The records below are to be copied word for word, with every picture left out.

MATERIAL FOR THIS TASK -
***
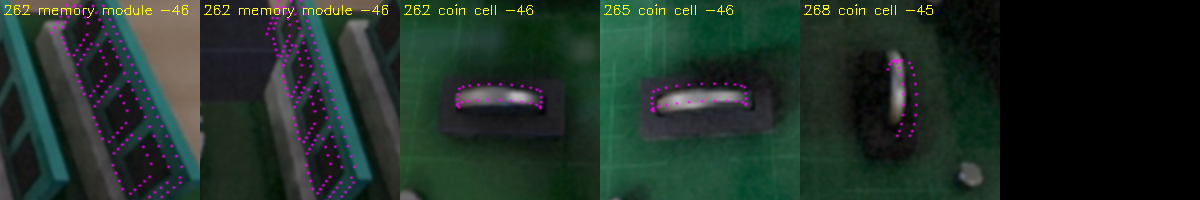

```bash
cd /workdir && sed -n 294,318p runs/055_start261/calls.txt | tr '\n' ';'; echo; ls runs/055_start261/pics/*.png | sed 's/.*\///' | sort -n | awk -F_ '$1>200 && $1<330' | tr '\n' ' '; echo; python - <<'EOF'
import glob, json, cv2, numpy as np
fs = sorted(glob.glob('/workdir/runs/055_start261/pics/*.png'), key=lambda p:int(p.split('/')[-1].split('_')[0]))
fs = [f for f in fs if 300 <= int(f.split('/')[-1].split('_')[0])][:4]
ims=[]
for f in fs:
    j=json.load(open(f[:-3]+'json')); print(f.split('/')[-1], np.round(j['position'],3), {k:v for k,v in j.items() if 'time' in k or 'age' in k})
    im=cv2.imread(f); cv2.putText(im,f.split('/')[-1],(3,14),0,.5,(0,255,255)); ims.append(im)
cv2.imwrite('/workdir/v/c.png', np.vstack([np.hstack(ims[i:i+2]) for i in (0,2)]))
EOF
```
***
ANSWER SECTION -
```bash
cd /workdir && sed -n 294,318p runs/055_start261/calls.txt | tr '\n' ';'; echo; ls runs/055_start261/pics/*.png | sed 's/.*\///' | sort -n | awk -F_ '$1>200 && $1<330' | tr '\n' ' '; echo; python - <<'EOF'
import glob, json, cv2, numpy as np
fs = sorted(glob.glob('/workdir/runs/055_start261/pics/*.png'), key=lambda p:int(p.split('/')[-1].split('_')[0]))
fs = [f for f in fs if 300 <= int(f.split('/')[-1].split('_')[0])][:4]
ims=[]
for f in fs:
    j=json.load(open(f[:-3]+'json')); print(f.split('/')[-1], np.round(j['position'],3), {k:v for k,v in j.items() if 'time' in k or 'age' in k})
    im=cv2.imread(f); cv2.putText(im,f.split('/')[-1],(3,14),0,.5,(0,255,255)); ims.append(im)
cv2.imwrite('/workdir/v/c.png', np.vstack([np.hstack(ims[i:i+2]) for i in (0,2)]))
EOF
```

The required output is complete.